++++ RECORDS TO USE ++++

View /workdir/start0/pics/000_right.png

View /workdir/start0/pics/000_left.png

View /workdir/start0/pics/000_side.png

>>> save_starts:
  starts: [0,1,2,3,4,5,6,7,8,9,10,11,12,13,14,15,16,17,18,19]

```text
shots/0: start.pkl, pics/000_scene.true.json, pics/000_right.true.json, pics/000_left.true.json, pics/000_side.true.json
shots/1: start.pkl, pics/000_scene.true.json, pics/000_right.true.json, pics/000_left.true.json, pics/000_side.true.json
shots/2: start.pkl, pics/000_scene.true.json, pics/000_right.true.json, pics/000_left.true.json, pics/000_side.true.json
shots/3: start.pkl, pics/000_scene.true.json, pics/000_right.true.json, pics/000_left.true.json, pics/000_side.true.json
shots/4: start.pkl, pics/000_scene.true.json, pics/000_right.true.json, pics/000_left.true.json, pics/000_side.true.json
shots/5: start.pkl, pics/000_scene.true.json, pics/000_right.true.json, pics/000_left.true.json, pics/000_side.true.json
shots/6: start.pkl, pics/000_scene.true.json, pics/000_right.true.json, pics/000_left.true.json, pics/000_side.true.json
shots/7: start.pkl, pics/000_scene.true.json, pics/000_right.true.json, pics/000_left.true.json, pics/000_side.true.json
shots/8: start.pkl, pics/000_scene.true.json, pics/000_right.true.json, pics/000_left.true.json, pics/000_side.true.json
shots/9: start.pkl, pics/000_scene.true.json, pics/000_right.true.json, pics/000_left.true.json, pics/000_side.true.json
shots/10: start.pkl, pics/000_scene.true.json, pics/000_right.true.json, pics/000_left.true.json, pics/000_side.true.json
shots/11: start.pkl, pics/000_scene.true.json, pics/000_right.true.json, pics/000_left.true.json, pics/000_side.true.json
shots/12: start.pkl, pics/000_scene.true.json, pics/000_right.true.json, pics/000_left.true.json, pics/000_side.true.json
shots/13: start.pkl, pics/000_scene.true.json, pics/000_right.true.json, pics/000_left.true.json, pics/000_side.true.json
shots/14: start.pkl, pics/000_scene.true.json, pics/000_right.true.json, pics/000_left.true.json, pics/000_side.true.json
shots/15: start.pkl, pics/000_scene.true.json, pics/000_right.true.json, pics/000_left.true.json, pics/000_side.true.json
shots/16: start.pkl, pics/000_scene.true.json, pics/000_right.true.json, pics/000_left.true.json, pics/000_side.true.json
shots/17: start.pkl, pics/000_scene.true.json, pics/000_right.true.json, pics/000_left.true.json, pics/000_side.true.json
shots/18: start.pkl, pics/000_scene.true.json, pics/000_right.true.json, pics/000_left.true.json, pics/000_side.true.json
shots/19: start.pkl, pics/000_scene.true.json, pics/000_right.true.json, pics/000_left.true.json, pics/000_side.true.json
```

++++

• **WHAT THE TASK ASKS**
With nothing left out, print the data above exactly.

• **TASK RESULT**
View /workdir/start0/pics/000_right.png

View /workdir/start0/pics/000_left.png

View /workdir/start0/pics/000_side.png

>>> save_starts:
  starts: [0,1,2,3,4,5,6,7,8,9,10,11,12,13,14,15,16,17,18,19]

```text
shots/0: start.pkl, pics/000_scene.true.json, pics/000_right.true.json, pics/000_left.true.json, pics/000_side.true.json
shots/1: start.pkl, pics/000_scene.true.json, pics/000_right.true.json, pics/000_left.true.json, pics/000_side.true.json
shots/2: start.pkl, pics/000_scene.true.json, pics/000_right.true.json, pics/000_left.true.json, pics/000_side.true.json
shots/3: start.pkl, pics/000_scene.true.json, pics/000_right.true.json, pics/000_left.true.json, pics/000_side.true.json
shots/4: start.pkl, pics/000_scene.true.json, pics/000_right.true.json, pics/000_left.true.json, pics/000_side.true.json
shots/5: start.pkl, pics/000_scene.true.json, pics/000_right.true.json, pics/000_left.true.json, pics/000_side.true.json
shots/6: start.pkl, pics/000_scene.true.json, pics/000_right.true.json, pics/000_left.true.json, pics/000_side.true.json
shots/7: start.pkl, pics/000_scene.true.json, pics/000_right.true.json, pics/000_left.true.json, pics/000_side.true.json
shots/8: start.pkl, pics/000_scene.true.json, pics/000_right.true.json, pics/000_left.true.json, pics/000_side.true.json
shots/9: start.pkl, pics/000_scene.true.json, pics/000_right.true.json, pics/000_left.true.json, pics/000_side.true.json
shots/10: start.pkl, pics/000_scene.true.json, pics/000_right.true.json, pics/000_left.true.json, pics/000_side.true.json
shots/11: start.pkl, pics/000_scene.true.json, pics/000_right.true.json, pics/000_left.true.json, pics/000_side.true.json
shots/12: start.pkl, pics/000_scene.true.json, pics/000_right.true.json, pics/000_left.true.json, pics/000_side.true.json
shots/13: start.pkl, pics/000_scene.true.json, pics/000_right.true.json, pics/000_left.true.json, pics/000_side.true.json
shots/14: start.pkl, pics/000_scene.true.json, pics/000_right.true.json, pics/000_left.true.json, pics/000_side.true.json
shots/15: start.pkl, pics/000_scene.true.json, pics/000_right.true.json, pics/000_left.true.json, pics/000_side.true.json
shots/16: start.pkl, pics/000_scene.true.json, pics/000_right.true.json, pics/000_left.true.json, pics/000_side.true.json
shots/17: start.pkl, pics/000_scene.true.json, pics/000_right.true.json, pics/000_left.true.json, pics/000_side.true.json
shots/18: start.pkl, pics/000_scene.true.json, pics/000_right.true.json, pics/000_left.true.json, pics/000_side.true.json
shots/19: start.pkl, pics/000_scene.true.json, pics/000_right.true.json, pics/000_left.true.json, pics/000_side.true.json
```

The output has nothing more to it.